On voit également émerger progressivement une nouvelle figure, qui oscille entre pédagogie, animation locale, coordination des différents opérateurs spécialisés et des différents services, voire garant de leur performance. C’est par exemple ce qu’Icade, la Caisse des Dépôts et Consignations et l’étude Chevreux ont appelé l’ « éco-gestionnaire », qui est une sorte d’extension du rôle classique d’un syndic d’ASL, actuellement testé sur l’ASL de l’entrepôt Macdonald à Paris. C’est aussi ce qu’Olivier Ortega appelle le « pilote de quartier ».

Ce choix de l’ASL est souvent un choix par défaut : les collectivités locales n’ont plus les moyens d’investir de l’argent ni même du temps dans de nouvelles modalités de gestion à l’échelle du quartier (et le faire peut poser des problèmes d’équité territoriale, car ces dispositifs ne se développent pas de manière homogène sur les territoires communaux / communautaires / métropolitains, cf. ci-dessous), et se tourner vers un investisseur privé qui posséderait les actifs fait peur !

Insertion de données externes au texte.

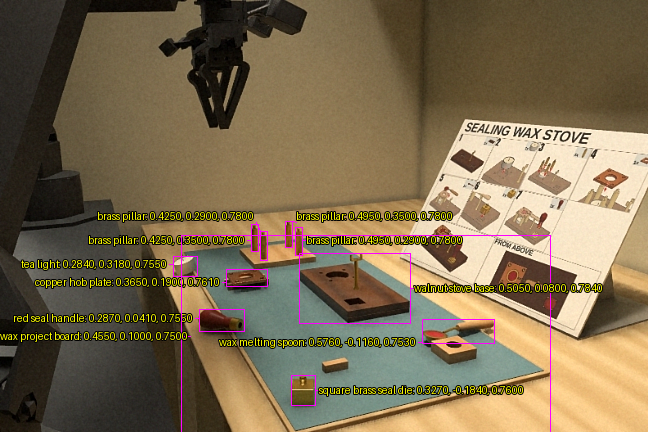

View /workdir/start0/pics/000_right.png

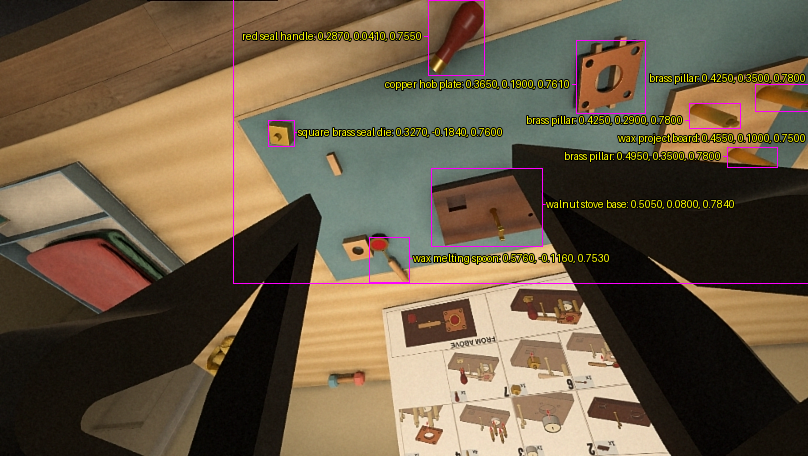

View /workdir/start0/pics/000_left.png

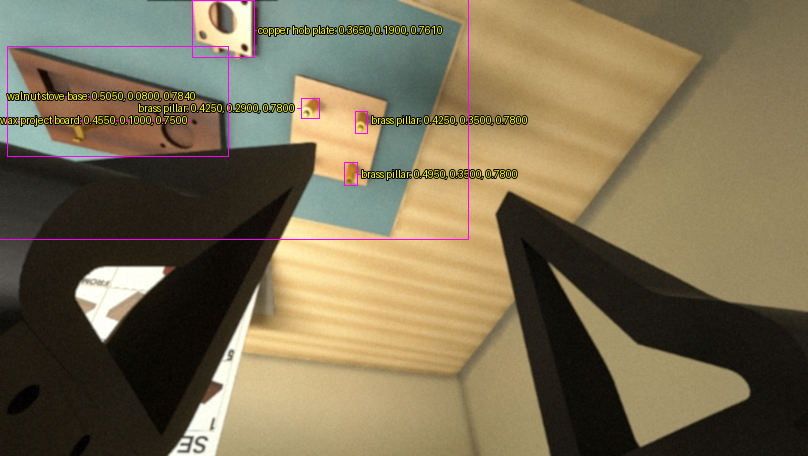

Ce modèle de l’ASL a pourtant des limites, notamment :
- Son manque d’évolutivité quand il est associé à des infrastructures physiques qui « relient » parfois de manière très rigide les programmes immobiliers entre eux (un réseau de chaleur, une nappe de parkings mutualisés…) : quid de la mutabilité de ces morceaux de ville sur le long terme ? Mais ce n’est pas forcément le principe même de l’ASL qui est en cause, c’est avant tout une question de conception urbaine, architecturale et technique, et de rédaction juridique des actes : il faut pouvoir envisager à moyen terme des avenirs séparés pour les différentes composantes du quartier !
- Le fait qu’il fige d’une certaine manière l’échelle de référence, alors que certaines infrastructures, certains espaces collectifs, certains services seraient plus pertinents à des échelles plus grandes. Le corollaire de cela, c’est le risque de concurrence. Par exemple, si un service de conciergerie, un service de mobilité partagée trouve son point d’équilibre économique à une échelle plus grande que le macrolot ou le super-îlot sur lequel je travaille, je vais bien sûr prévoir d’ouvrir le service aux usagers extérieurs. Si le macrolot d’à côté fait la même chose, je me retrouve avec deux services en concurrence frontale, alors qu’il n’y a de la place que pour un. Dès lors, la question se pose de l’organisation en amont de tout cela par la collectivité ou par l’aménageur : quid d’une sorte de programme des équipements privés ?
- Le risque d’une ville à deux vitesses, avec des ASL super-outillées et multi-services dans les programmes récents, à côté d’une ville constituée qui ne bénéficierait pas de dispositifs de gestion à de telles échelles intermédiaires. Il faudrait donc plutôt voir ces nouveaux quartiers comme les embryons de quelque chose ayant vocation à s’étendre à l’existant d’à côté, mais encore faudrait-il bien le prévoir !
- Le fait que le système est in fine contrôlé par les propriétaires, mais pas par les usagers réels des infrastructures, des espaces et des services (locataires, salariés des entreprises…).

Il faut donc sans doute inventer de nouveaux modèles. Pourquoi pas un modèle de gestion « en compte propre » (i.e. avec un investisseur détenant les actifs) mais dans lequel l’investisseur ne serait pas forcément une société capitalistique à but lucratif. Pourquoi pas une structure hybride dotée d’une gouvernance qui fédérerait les usagers au delà des seuls propriétaires, la collectivité quand elle le souhaite, tout en s’appuyant sur des acteurs professionnels qui ont un vrai savoir-faire dans la gestion technique, dans l’exploitation, dans l’animation, la pédagogie… Le modèle des Sociétés Coopératives d’Intérêt Collectif (SCIC) reste aujourd’hui la piste la plus prometteuse à explorer.